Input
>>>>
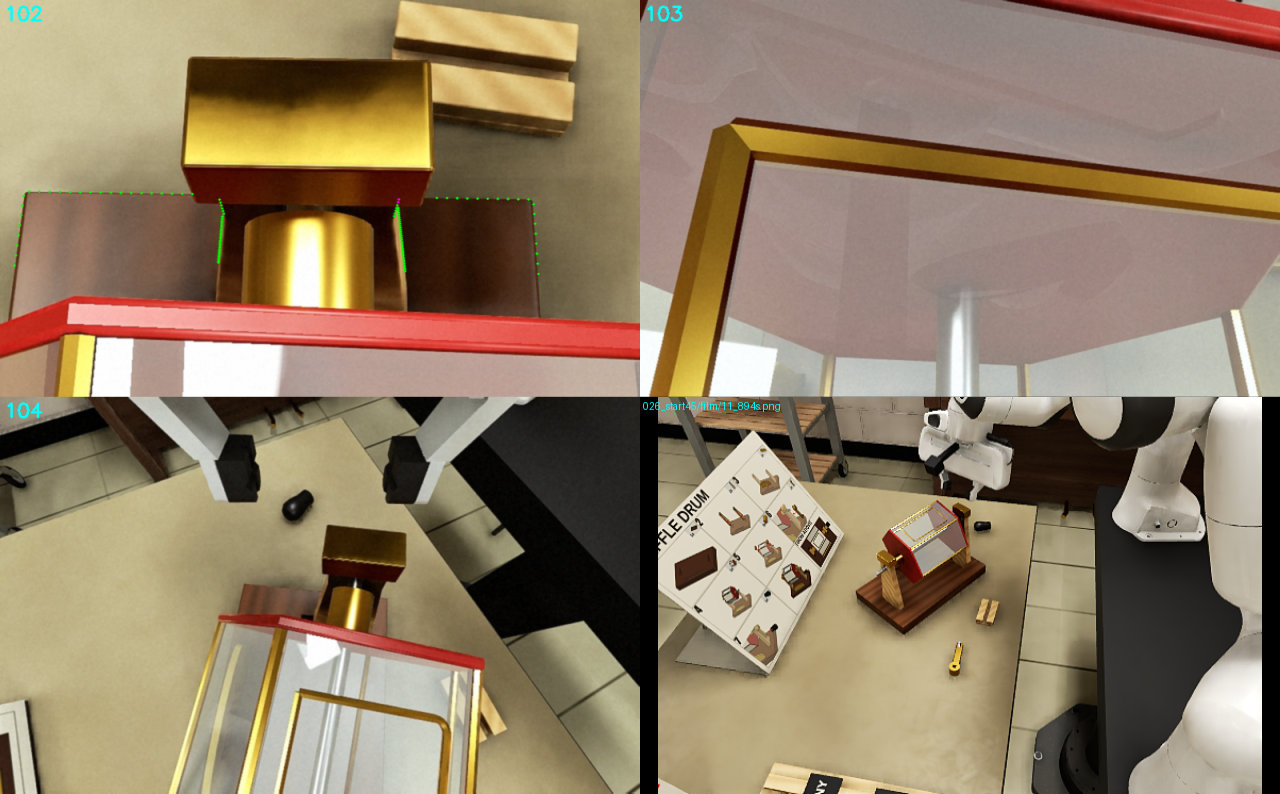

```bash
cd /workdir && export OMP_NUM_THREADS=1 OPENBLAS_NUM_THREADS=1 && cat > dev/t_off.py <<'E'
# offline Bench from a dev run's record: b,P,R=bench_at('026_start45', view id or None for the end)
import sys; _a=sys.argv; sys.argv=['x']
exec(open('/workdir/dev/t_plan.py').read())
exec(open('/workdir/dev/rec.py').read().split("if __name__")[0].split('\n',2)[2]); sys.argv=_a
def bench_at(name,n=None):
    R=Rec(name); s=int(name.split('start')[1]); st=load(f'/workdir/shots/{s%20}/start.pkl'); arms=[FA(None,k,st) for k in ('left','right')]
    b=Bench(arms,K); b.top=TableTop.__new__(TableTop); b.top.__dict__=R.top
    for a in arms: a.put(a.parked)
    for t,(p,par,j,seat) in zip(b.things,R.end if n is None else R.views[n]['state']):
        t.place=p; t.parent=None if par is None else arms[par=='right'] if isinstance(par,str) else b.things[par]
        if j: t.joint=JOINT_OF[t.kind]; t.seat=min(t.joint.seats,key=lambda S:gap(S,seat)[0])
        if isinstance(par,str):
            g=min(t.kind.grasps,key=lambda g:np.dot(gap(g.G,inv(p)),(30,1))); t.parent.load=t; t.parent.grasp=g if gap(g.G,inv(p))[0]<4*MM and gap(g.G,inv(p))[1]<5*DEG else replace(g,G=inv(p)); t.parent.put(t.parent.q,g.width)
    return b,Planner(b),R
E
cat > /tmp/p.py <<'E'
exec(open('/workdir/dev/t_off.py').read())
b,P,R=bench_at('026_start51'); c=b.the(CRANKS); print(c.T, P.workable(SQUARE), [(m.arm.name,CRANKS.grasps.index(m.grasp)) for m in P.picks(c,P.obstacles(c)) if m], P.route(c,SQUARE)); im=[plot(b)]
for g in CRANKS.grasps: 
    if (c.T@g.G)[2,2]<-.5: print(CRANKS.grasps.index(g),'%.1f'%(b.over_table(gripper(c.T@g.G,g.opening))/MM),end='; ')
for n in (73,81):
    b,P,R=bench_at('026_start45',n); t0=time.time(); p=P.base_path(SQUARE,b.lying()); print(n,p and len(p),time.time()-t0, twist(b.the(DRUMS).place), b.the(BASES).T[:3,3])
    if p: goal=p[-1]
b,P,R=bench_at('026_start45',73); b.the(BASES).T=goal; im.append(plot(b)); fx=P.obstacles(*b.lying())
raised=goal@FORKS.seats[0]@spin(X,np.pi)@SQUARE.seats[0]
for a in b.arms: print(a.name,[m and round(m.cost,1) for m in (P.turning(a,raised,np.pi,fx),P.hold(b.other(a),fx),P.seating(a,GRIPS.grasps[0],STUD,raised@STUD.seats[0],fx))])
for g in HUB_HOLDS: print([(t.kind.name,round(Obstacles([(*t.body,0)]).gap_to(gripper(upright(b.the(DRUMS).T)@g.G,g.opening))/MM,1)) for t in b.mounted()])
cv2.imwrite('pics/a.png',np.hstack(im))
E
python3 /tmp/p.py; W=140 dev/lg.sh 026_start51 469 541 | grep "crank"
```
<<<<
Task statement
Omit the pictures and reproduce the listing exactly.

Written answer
```bash
cd /workdir && export OMP_NUM_THREADS=1 OPENBLAS_NUM_THREADS=1 && cat > dev/t_off.py <<'E'
# offline Bench from a dev run's record: b,P,R=bench_at('026_start45', view id or None for the end)
import sys; _a=sys.argv; sys.argv=['x']
exec(open('/workdir/dev/t_plan.py').read())
exec(open('/workdir/dev/rec.py').read().split("if __name__")[0].split('\n',2)[2]); sys.argv=_a
def bench_at(name,n=None):
    R=Rec(name); s=int(name.split('start')[1]); st=load(f'/workdir/shots/{s%20}/start.pkl'); arms=[FA(None,k,st) for k in ('left','right')]
    b=Bench(arms,K); b.top=TableTop.__new__(TableTop); b.top.__dict__=R.top
    for a in arms: a.put(a.parked)
    for t,(p,par,j,seat) in zip(b.things,R.end if n is None else R.views[n]['state']):
        t.place=p; t.parent=None if par is None else arms[par=='right'] if isinstance(par,str) else b.things[par]
        if j: t.joint=JOINT_OF[t.kind]; t.seat=min(t.joint.seats,key=lambda S:gap(S,seat)[0])
        if isinstance(par,str):
            g=min(t.kind.grasps,key=lambda g:np.dot(gap(g.G,inv(p)),(30,1))); t.parent.load=t; t.parent.grasp=g if gap(g.G,inv(p))[0]<4*MM and gap(g.G,inv(p))[1]<5*DEG else replace(g,G=inv(p)); t.parent.put(t.parent.q,g.width)
    return b,Planner(b),R
E
cat > /tmp/p.py <<'E'
exec(open('/workdir/dev/t_off.py').read())
b,P,R=bench_at('026_start51'); c=b.the(CRANKS); print(c.T, P.workable(SQUARE), [(m.arm.name,CRANKS.grasps.index(m.grasp)) for m in P.picks(c,P.obstacles(c)) if m], P.route(c,SQUARE)); im=[plot(b)]
for g in CRANKS.grasps: 
    if (c.T@g.G)[2,2]<-.5: print(CRANKS.grasps.index(g),'%.1f'%(b.over_table(gripper(c.T@g.G,g.opening))/MM),end='; ')
for n in (73,81):
    b,P,R=bench_at('026_start45',n); t0=time.time(); p=P.base_path(SQUARE,b.lying()); print(n,p and len(p),time.time()-t0, twist(b.the(DRUMS).place), b.the(BASES).T[:3,3])
    if p: goal=p[-1]
b,P,R=bench_at('026_start45',73); b.the(BASES).T=goal; im.append(plot(b)); fx=P.obstacles(*b.lying())
raised=goal@FORKS.seats[0]@spin(X,np.pi)@SQUARE.seats[0]
for a in b.arms: print(a.name,[m and round(m.cost,1) for m in (P.turning(a,raised,np.pi,fx),P.hold(b.other(a),fx),P.seating(a,GRIPS.grasps[0],STUD,raised@STUD.seats[0],fx))])
for g in HUB_HOLDS: print([(t.kind.name,round(Obstacles([(*t.body,0)]).gap_to(gripper(upright(b.the(DRUMS).T)@g.G,g.opening))/MM,1)) for t in b.mounted()])
cv2.imwrite('pics/a.png',np.hstack(im))
E
python3 /tmp/p.py; W=140 dev/lg.sh 026_start51 469 541 | grep "crank"
```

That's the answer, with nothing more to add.